Progress of women in politics

Forry said women have made progress on the polit­ical stage in the last decade, par­tic­u­larly in Mass­a­chu­setts, where four of the Commonwealth’s six con­sti­tu­tional offi­cers are women.

But she added that there is still more work to be done, noting that women need to ingrain them­selves in the com­mu­ni­ties where they live.

“To the stu­dents here, you are going to live in com­mu­ni­ties out­side of North­eastern,” Forry said. “And when you settle in a com­mu­nity it is impor­tant to show up. Knowing your neigh­bors is impor­tant. It shows folks that you care.”

Iden­ti­fying the best opportunity

During the Q&A fol­lowing the panel dis­cus­sion, a stu­dent asked for tips on building a net­work and then run­ning for polit­ical office in a com­mu­nity or state in which they did not grow up.

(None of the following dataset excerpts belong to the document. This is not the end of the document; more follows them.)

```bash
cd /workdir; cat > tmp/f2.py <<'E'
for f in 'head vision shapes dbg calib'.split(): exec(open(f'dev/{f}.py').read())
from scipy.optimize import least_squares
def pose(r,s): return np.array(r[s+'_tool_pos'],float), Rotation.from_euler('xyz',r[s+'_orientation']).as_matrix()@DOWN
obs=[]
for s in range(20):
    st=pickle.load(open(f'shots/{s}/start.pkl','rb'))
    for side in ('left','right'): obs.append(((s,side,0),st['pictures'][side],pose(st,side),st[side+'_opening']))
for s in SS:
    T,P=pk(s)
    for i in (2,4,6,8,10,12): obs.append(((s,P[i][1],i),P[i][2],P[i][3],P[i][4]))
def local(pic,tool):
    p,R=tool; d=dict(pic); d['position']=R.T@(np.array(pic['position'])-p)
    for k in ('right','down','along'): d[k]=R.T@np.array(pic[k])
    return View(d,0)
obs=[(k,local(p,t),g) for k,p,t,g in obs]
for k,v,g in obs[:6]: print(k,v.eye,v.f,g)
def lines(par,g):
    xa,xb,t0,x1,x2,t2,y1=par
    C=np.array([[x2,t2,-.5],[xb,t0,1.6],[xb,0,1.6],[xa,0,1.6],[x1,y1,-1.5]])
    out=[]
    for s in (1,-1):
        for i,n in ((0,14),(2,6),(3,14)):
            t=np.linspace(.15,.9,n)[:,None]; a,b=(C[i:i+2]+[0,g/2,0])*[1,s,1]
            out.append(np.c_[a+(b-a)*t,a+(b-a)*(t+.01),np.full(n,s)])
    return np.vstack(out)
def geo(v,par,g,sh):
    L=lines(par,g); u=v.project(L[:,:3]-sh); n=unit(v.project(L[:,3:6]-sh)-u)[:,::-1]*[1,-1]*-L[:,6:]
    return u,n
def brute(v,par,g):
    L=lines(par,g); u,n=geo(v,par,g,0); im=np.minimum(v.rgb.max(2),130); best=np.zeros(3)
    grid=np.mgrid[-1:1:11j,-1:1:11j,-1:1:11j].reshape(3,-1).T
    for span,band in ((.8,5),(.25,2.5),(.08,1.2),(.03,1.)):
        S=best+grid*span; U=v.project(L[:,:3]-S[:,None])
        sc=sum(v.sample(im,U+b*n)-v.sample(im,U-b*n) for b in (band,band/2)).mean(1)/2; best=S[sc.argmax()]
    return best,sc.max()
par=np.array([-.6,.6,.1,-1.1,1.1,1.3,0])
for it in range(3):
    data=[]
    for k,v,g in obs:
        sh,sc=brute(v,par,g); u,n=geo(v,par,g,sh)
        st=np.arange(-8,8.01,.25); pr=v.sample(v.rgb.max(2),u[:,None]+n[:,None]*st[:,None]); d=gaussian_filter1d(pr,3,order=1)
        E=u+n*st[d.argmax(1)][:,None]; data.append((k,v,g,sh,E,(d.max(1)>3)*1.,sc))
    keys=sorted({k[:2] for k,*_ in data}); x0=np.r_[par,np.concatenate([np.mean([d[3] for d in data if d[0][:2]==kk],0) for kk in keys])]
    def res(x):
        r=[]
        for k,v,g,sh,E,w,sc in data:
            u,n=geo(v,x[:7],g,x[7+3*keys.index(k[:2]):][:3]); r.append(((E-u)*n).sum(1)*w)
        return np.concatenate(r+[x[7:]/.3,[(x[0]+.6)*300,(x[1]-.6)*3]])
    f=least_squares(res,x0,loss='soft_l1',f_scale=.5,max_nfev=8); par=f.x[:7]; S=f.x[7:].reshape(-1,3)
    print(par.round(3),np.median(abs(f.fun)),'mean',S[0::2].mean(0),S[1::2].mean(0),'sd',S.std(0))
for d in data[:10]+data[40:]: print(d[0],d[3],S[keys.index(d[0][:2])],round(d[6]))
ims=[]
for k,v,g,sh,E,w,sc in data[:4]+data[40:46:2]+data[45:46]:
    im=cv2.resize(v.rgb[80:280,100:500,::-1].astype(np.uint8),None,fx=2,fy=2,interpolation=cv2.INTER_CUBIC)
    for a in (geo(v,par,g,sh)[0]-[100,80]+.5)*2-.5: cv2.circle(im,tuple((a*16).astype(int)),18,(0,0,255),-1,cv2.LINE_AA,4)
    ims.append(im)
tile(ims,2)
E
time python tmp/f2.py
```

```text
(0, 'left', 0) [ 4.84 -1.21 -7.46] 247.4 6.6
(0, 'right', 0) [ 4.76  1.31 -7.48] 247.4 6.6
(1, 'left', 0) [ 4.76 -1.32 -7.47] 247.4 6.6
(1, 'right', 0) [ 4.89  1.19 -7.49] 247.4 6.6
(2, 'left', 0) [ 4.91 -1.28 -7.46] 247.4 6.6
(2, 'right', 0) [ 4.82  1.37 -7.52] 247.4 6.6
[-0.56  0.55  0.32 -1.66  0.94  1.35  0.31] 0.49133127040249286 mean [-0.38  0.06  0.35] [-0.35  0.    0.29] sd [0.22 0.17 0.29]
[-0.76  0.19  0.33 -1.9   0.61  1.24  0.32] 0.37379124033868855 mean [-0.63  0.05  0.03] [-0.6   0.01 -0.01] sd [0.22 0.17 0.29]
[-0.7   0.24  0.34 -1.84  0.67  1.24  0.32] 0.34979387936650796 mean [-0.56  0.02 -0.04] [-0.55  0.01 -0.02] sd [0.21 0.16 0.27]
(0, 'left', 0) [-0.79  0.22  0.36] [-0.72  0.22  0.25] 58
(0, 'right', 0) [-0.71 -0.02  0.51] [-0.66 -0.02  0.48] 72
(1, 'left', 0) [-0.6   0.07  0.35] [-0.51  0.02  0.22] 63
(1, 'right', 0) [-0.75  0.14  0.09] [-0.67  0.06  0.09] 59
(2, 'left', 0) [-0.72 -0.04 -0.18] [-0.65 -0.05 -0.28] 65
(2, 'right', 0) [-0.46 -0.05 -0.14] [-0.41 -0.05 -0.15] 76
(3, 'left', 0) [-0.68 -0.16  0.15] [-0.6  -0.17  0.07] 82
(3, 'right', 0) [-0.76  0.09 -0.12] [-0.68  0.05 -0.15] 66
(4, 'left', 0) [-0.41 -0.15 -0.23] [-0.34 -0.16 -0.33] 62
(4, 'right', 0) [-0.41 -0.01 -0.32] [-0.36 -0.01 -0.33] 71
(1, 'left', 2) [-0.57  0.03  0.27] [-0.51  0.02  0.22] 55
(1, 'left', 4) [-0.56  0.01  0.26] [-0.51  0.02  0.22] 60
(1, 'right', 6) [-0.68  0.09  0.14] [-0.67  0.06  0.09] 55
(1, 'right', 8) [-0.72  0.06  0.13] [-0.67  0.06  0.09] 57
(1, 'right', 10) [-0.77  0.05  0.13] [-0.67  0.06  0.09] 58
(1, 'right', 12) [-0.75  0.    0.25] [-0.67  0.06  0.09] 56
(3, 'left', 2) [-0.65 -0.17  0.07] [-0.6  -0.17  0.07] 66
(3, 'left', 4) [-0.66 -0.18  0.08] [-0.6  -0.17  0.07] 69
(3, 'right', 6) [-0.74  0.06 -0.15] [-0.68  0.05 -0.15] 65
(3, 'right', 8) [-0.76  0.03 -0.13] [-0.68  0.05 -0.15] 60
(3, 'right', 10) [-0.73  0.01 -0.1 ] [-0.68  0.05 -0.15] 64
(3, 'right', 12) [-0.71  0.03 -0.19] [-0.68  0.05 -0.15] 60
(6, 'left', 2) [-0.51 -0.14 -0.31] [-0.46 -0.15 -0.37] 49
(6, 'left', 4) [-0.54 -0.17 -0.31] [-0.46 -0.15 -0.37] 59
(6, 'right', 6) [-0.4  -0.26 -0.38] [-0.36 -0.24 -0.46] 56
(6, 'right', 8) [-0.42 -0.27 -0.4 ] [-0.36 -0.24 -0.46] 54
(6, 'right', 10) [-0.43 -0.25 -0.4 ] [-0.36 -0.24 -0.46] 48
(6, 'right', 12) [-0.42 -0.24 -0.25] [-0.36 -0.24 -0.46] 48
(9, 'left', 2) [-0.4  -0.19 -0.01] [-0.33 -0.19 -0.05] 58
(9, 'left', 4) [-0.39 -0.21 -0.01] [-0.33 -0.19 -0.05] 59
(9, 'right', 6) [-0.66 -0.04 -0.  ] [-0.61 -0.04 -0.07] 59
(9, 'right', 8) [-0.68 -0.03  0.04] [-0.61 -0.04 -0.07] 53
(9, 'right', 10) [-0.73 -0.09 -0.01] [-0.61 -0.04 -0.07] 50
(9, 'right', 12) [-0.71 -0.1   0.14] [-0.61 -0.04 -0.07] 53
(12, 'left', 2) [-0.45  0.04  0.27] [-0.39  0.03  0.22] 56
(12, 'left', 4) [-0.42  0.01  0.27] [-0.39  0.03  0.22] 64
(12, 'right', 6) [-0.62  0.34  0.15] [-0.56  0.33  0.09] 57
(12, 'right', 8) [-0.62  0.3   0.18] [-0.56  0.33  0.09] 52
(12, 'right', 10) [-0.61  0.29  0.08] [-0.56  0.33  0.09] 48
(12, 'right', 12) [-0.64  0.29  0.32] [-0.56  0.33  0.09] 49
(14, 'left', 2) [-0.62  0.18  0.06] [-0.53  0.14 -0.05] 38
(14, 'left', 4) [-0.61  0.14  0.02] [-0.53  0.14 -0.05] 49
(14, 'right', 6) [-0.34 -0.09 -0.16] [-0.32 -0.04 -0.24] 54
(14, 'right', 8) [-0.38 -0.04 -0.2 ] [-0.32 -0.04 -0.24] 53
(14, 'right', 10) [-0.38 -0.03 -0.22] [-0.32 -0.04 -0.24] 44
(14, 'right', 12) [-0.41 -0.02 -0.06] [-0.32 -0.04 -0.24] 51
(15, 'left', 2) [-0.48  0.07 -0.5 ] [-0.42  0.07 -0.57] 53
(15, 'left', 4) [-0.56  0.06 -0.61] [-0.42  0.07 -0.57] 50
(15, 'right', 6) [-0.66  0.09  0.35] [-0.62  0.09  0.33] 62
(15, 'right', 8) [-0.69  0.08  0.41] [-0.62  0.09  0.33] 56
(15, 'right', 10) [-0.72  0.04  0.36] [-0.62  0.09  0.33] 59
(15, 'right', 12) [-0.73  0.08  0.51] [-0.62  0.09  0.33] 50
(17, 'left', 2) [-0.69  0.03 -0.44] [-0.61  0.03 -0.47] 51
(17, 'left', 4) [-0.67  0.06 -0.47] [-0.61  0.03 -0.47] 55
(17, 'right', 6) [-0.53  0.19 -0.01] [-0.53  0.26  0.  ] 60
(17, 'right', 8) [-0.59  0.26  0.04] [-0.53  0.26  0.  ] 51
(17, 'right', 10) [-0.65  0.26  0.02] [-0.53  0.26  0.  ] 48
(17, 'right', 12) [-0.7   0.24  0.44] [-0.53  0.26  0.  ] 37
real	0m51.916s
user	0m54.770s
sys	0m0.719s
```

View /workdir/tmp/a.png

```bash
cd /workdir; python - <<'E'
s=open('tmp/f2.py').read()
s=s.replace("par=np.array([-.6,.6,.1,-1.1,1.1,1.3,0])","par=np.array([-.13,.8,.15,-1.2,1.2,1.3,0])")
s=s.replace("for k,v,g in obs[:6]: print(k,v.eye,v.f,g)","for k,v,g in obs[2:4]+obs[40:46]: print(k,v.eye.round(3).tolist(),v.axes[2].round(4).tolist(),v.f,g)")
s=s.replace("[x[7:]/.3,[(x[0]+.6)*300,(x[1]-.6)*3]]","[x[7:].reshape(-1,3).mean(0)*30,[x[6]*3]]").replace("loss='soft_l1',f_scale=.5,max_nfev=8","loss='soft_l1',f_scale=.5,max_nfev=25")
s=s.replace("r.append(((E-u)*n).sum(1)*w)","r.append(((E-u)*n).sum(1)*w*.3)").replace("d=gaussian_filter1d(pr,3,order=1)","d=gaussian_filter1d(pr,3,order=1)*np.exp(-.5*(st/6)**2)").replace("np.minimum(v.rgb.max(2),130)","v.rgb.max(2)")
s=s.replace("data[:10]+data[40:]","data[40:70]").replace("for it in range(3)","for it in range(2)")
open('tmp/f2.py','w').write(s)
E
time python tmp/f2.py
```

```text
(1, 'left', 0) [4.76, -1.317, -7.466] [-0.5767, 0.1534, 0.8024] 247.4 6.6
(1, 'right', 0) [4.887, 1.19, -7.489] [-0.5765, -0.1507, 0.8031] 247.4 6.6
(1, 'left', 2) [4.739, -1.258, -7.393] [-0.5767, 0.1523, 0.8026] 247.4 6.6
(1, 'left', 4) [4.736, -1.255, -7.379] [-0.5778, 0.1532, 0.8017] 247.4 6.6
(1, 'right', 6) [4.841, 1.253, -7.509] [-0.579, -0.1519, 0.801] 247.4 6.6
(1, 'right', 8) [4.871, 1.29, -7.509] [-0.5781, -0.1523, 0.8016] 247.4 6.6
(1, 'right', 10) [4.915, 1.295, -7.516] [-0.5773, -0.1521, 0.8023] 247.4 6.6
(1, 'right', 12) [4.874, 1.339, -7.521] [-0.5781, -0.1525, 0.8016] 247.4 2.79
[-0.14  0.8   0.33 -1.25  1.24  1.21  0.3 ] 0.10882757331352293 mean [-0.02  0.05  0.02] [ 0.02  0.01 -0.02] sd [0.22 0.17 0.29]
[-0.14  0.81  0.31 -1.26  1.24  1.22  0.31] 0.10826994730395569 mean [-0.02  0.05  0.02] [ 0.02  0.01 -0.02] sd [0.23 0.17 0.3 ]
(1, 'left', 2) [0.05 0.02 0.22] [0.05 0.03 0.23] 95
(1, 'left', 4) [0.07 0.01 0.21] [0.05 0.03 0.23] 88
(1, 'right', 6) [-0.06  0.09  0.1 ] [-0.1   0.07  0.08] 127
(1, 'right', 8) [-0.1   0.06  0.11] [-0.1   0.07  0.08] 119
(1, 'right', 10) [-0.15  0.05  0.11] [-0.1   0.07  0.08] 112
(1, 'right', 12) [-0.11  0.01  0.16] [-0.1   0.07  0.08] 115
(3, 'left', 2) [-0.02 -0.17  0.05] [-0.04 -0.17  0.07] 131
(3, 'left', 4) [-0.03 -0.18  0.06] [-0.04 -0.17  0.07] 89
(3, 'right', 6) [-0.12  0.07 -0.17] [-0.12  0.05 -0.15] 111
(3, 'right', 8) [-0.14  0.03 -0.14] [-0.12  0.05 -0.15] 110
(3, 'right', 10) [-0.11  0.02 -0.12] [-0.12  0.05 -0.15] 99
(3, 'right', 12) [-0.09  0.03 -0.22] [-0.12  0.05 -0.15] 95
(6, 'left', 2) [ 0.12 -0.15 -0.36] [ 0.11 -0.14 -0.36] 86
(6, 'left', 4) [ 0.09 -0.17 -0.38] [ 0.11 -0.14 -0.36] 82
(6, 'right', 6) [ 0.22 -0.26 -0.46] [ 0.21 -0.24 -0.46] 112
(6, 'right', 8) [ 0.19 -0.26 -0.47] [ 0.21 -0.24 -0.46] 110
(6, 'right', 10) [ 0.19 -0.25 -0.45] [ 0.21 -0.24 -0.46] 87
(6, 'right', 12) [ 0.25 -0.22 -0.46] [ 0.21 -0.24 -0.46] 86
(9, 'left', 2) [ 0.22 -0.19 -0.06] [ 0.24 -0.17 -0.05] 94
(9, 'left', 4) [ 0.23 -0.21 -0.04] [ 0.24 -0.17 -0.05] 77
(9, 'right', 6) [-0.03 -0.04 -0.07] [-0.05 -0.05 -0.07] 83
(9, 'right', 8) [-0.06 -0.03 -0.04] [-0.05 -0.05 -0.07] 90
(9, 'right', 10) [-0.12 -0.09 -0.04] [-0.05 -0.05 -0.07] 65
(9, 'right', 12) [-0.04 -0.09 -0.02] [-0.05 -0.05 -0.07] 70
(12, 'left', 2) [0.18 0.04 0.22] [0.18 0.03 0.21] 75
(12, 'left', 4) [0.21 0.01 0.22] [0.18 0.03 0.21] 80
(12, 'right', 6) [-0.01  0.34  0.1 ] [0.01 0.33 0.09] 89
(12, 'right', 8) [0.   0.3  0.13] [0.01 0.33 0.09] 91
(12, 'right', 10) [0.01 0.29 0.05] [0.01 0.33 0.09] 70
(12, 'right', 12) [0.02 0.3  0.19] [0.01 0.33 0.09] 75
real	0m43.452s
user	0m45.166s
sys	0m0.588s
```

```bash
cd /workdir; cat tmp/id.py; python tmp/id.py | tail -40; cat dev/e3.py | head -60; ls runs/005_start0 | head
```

Nas­sour joked that the stu­dent must have read her biog­raphy, as she was on track to run for the New York State Assembly before moving to Massachusetts.

“You still run,” Nas­sour said. “Run­ning for office and being involved are about the rela­tion­ships you make. Ulti­mately it is about win­ning, but your heart has to be in the right place. You have to want to be there. And those rela­tion­ships will out­stand any polit­ical career you have.”